Vito Russo nailed that one too:
It is an old stereotype, that homosexuality has to do only with sex while heterosexuality is multifaceted and embraces love and romance.
Back in 2002 I wrote here asking where our Casablanca was, where was our To Have And Have Not. We’ve gained a lot of visibility in Hollywood, but if you subtract all the gay vague and the blink and you’ve missed them gay moments it isn’t nearly as much as so many often seem to think. And what is left of our lives is shunted off to a corner somewhere that corporate can keep safely at arm’s length.

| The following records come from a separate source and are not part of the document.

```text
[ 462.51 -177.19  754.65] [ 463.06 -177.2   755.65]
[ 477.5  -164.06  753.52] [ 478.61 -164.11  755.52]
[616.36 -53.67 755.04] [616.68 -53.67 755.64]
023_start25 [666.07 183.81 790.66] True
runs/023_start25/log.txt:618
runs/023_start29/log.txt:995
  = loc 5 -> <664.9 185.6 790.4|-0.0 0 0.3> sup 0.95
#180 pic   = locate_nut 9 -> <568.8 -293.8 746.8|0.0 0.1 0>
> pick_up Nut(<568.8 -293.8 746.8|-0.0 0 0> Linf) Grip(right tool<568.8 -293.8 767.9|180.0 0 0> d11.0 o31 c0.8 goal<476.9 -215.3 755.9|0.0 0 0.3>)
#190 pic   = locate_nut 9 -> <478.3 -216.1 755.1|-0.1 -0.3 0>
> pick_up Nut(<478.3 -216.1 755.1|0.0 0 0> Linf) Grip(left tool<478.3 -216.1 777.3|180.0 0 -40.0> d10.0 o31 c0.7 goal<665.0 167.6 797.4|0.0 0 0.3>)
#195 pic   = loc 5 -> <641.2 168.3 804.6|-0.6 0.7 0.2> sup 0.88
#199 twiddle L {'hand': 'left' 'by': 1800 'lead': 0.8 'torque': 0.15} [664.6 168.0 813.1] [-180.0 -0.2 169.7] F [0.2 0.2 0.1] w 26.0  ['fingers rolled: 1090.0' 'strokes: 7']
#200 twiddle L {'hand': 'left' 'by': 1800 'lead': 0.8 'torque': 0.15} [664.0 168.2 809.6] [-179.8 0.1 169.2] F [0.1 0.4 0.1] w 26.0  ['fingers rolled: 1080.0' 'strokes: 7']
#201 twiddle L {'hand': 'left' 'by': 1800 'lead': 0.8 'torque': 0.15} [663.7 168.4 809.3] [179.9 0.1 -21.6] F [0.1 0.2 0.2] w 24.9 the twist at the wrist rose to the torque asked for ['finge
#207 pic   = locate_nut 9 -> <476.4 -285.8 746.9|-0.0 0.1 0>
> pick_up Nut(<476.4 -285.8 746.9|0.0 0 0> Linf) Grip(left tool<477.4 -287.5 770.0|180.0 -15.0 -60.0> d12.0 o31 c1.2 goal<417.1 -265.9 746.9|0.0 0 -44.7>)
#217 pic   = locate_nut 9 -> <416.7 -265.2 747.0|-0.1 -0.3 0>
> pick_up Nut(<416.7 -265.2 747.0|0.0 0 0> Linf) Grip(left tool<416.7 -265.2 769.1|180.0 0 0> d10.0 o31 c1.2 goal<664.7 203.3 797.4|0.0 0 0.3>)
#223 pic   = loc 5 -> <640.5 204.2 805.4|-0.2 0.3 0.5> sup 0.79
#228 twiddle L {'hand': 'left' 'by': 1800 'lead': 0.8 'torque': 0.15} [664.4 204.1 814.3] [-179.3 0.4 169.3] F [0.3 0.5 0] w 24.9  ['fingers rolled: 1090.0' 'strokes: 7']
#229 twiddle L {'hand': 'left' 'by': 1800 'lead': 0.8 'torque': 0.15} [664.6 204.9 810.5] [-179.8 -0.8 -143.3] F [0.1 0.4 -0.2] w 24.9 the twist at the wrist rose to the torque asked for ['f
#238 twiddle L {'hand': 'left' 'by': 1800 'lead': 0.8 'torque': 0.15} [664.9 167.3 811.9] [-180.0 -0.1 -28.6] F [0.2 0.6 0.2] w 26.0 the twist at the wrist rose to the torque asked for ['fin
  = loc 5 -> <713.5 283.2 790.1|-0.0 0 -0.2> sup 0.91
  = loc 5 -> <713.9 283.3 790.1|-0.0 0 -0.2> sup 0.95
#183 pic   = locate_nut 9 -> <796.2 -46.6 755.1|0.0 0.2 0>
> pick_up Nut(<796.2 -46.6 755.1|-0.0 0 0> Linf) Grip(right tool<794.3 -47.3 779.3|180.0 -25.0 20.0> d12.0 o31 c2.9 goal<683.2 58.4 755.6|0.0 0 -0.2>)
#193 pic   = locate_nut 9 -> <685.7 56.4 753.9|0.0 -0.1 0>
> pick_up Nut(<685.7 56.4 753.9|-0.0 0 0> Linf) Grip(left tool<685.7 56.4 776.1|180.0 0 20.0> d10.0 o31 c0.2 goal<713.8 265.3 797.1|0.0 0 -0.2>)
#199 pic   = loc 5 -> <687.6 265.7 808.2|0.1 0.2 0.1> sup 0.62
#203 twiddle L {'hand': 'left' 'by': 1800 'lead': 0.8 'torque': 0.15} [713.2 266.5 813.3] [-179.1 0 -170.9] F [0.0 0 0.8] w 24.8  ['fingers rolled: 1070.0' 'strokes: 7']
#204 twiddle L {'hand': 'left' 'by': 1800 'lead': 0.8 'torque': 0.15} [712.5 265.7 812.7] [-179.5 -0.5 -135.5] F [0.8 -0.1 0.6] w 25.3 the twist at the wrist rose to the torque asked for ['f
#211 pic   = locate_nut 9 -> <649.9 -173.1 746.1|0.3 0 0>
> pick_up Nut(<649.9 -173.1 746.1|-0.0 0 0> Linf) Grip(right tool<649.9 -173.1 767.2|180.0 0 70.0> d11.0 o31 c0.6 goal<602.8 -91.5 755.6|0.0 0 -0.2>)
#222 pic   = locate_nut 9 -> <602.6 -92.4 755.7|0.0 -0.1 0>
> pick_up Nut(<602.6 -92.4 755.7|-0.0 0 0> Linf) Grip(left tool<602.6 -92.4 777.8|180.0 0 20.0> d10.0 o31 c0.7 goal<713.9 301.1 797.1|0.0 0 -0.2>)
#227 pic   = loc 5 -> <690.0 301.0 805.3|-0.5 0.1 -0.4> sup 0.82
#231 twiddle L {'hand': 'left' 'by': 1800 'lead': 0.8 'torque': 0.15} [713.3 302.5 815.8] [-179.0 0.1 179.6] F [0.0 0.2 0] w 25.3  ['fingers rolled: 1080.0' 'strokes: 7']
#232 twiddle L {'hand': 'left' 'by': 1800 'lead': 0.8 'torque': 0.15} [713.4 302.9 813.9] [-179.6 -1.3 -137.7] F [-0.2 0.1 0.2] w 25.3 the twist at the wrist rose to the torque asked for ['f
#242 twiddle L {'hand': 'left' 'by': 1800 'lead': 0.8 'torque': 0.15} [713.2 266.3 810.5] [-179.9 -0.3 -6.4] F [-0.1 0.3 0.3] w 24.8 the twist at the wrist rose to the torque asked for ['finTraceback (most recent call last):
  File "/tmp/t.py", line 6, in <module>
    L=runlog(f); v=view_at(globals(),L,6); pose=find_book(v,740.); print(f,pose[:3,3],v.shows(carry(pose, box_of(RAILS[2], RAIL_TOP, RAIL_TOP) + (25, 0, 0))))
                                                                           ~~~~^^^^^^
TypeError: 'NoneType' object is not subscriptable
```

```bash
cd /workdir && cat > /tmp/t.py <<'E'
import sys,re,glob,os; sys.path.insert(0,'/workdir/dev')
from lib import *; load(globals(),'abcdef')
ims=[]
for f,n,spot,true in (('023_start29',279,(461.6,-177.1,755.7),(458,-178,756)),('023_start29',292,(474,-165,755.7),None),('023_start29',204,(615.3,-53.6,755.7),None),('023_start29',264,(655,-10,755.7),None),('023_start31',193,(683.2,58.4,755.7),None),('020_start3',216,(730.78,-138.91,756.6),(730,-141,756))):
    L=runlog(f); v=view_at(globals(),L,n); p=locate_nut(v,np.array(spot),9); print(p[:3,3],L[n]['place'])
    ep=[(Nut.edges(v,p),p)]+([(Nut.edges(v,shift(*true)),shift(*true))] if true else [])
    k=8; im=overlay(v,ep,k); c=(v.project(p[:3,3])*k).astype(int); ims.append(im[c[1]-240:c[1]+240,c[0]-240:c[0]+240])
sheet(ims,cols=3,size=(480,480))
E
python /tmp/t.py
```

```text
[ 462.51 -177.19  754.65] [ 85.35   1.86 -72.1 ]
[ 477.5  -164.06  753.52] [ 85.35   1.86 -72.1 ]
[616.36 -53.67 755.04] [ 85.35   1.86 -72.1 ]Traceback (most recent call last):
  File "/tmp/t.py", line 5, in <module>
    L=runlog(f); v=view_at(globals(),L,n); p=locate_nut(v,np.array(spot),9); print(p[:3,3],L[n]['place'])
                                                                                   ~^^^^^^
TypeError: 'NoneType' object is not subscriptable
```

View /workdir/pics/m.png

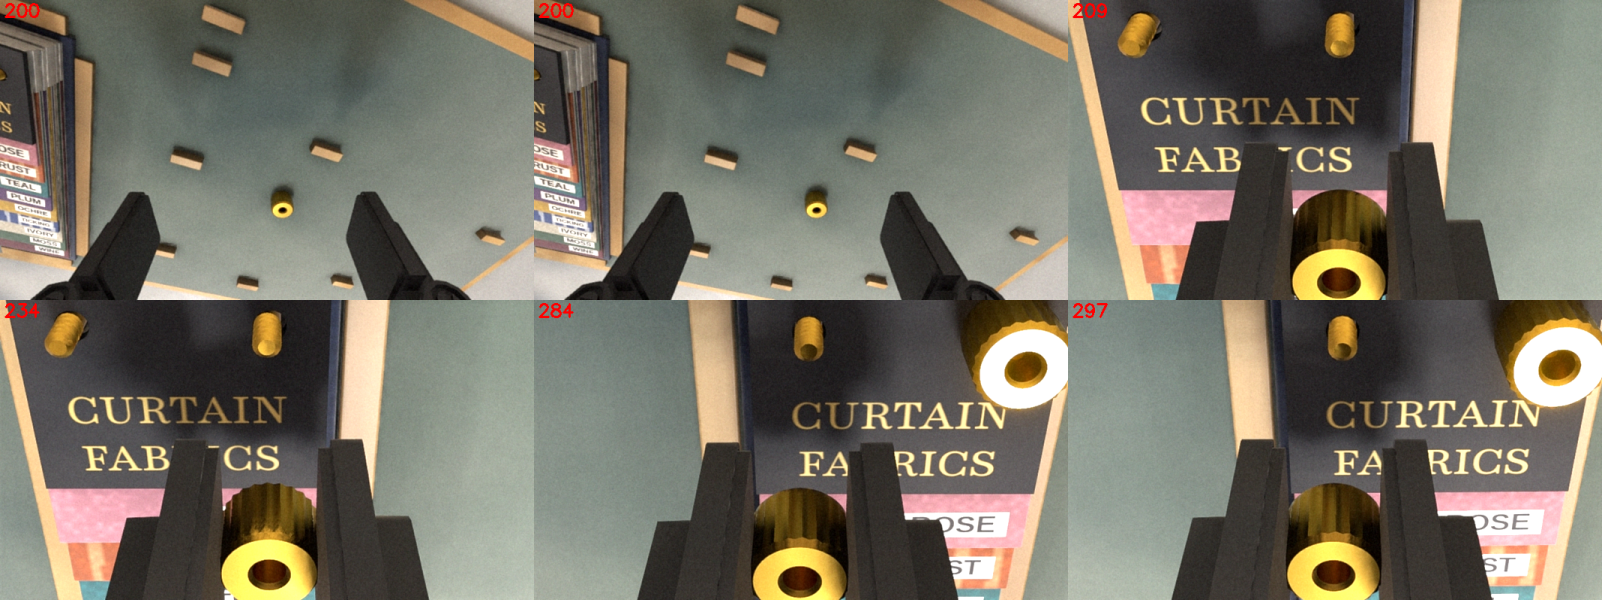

So Disney+ can have Star Girl but not Love Victor.
After Brokeback Mountain lost to John Wayne at the Oscars, I did a Mark and Josh cartoon about it, where Mark says that all Hollywood ever does for us is laugh at us and spit in our faces. That’s not quite the case anymore. Now it gives us rainbows and bumper stickers about inclusion. But our lives and our stories are still radioactive to the studio boardrooms and I am deathly tired of having to read between the lines to see a love story that might actually speak to me, and to the teenager I once was, and to the teenagers that experience that first crush every day all alone. They’re still dragging kids into ex-gay therapy camps in parts of this country, and in some parts of the world they’re killing them.